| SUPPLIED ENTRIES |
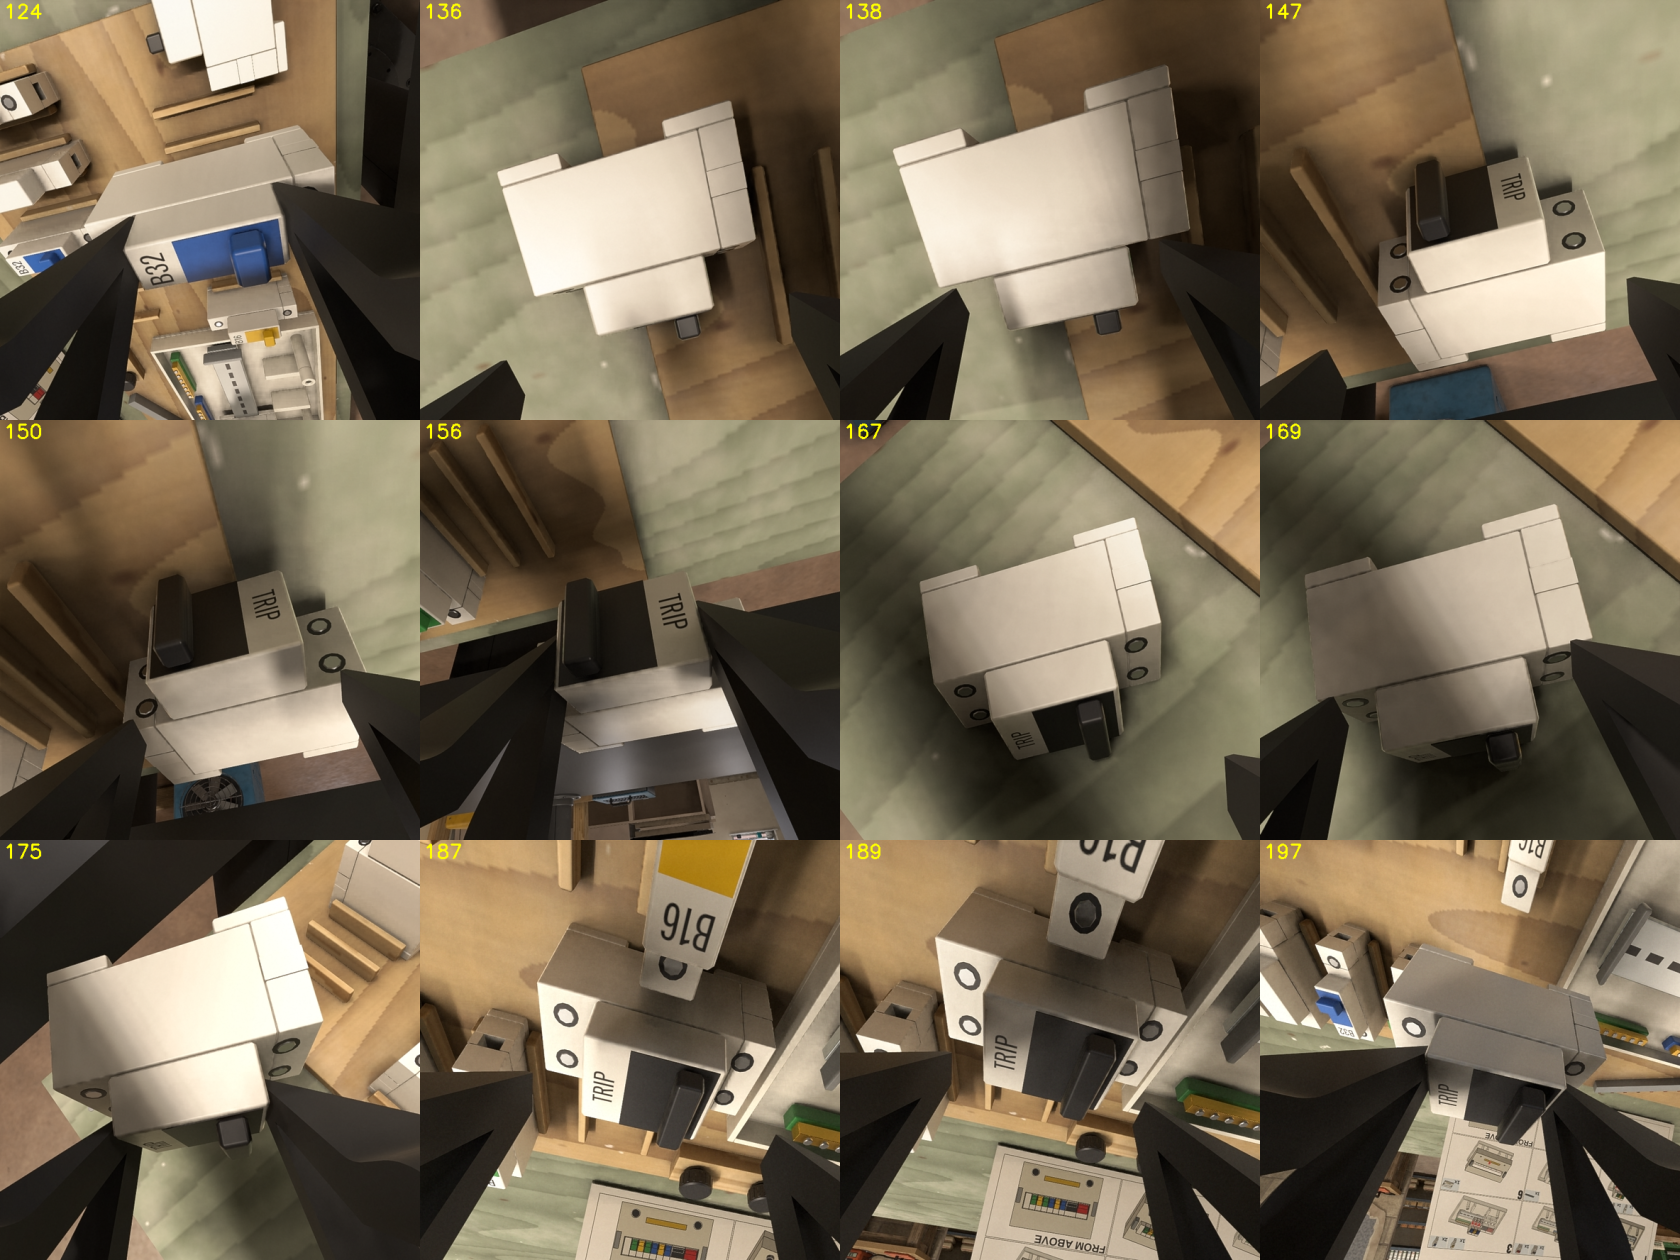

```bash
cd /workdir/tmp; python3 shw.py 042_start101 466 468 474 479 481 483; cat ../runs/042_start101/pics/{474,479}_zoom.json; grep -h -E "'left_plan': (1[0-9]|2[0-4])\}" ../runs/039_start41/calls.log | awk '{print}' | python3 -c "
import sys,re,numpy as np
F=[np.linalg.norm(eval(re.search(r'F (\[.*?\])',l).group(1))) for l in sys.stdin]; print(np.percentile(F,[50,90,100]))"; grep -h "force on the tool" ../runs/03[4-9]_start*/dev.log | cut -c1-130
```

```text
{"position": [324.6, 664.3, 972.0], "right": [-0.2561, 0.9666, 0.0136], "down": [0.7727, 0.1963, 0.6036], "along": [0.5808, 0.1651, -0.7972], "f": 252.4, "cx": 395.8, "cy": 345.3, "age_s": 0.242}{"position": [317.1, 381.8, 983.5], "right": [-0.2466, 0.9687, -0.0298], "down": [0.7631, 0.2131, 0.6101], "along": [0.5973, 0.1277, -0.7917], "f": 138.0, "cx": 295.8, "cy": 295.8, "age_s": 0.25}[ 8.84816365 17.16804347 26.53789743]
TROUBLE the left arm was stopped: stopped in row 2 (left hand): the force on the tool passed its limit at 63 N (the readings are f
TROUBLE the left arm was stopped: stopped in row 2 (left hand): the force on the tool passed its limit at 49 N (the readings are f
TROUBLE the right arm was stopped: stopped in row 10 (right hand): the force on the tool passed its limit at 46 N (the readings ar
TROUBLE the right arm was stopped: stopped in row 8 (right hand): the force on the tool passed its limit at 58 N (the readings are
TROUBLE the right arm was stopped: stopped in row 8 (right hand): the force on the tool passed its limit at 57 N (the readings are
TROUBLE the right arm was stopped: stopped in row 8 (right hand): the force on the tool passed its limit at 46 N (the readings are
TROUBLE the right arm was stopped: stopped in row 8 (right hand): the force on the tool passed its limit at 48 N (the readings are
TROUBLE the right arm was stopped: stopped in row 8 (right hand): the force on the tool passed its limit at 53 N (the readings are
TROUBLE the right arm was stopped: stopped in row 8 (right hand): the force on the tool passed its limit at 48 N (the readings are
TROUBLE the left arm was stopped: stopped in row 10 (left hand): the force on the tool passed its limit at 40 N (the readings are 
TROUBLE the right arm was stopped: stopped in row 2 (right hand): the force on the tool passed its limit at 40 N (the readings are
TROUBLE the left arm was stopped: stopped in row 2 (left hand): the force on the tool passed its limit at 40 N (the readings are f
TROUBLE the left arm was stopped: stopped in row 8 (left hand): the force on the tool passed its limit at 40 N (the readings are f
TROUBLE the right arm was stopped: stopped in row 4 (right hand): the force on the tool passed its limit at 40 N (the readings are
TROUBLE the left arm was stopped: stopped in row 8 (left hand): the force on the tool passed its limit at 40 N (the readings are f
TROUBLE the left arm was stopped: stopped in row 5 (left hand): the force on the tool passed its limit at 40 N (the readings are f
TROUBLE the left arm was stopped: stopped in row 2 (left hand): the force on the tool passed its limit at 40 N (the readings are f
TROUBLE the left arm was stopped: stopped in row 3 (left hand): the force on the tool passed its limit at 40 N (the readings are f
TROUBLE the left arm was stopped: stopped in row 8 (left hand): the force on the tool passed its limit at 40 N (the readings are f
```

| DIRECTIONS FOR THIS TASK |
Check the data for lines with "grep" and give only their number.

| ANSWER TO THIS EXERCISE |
2